There’s a quiet little town, in a world, on about a 78 degrees angle from Venus, about 2389329 miles away from Venus, full of really, really, really fat people. These people loved to eat; they would eat everything, from liver to asparagus, from chocolate to Sticky Cheese, and from Jelly to Jam. Now these people were happy people and no one ever put them down.

Outside Earth, there’s this gigantic space ship.
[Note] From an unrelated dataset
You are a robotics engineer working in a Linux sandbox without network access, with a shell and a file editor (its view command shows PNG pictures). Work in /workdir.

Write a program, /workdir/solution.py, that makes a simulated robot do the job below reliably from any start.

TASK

This space ship looks exactly like a hamburger, with seeds every few yards and all. Their salt and pepper guns were loaded, and ready to hit this planet full of fat people (although they the McDonaldians didn‘t know they were fat.) The King Grilled Chicken stood up on the ice cream cone pillar, ready to make a speech.

“Hello My fellow McDonaldians” The King Grilled Chicken said. “Today we march down to earth, and we fight to death!” he screamed.

This got much applause, especially from a Chicken nugget, named Crispy Gangsta. “Yeah let’s show dem homies we gunna pop a soda cap up their-” But he was cut off when the king threw a ketchup packet at him. “Shut it. Now unleash all flamin’ hot sauce!” The King screamed.

Down on Earth all the fat people were having a “we-ate-ten-thousand-pieces-of-chicken-day.” Now as we all know that’s a huge celebration, everyone who’s anyone goes there.

Then, out of nowhere, it started raining salt and pepper. Then the sound of hamburgers the size of pillows ringed in everyone ears. Then… a giant pillow sized hamburger flew down from the sky. It was Crispy Gangsta ready for action.

Unfortunately a boy named Chungy saw Crispy’s ship and got over excited. He ran at the hamburger full force, and swallowed Crispy Gangsta whole. Then he tore that hamburger down and ate the entire thing in five seconds, and wanted more. Then the rest of the space ships came down. In half an hour not one scrap of food was left. Except the mother ship which had landed.

“I come to you humans in peace and hope we can make a fair agreement, and-” but he got cut off when Chungy got a little too hungry. He swallowed the king in one gulp. The poor McDonaldians had no idea what was coming… But the voluptuous folk on the ground sure got a lot of fun out of eating the mother ship.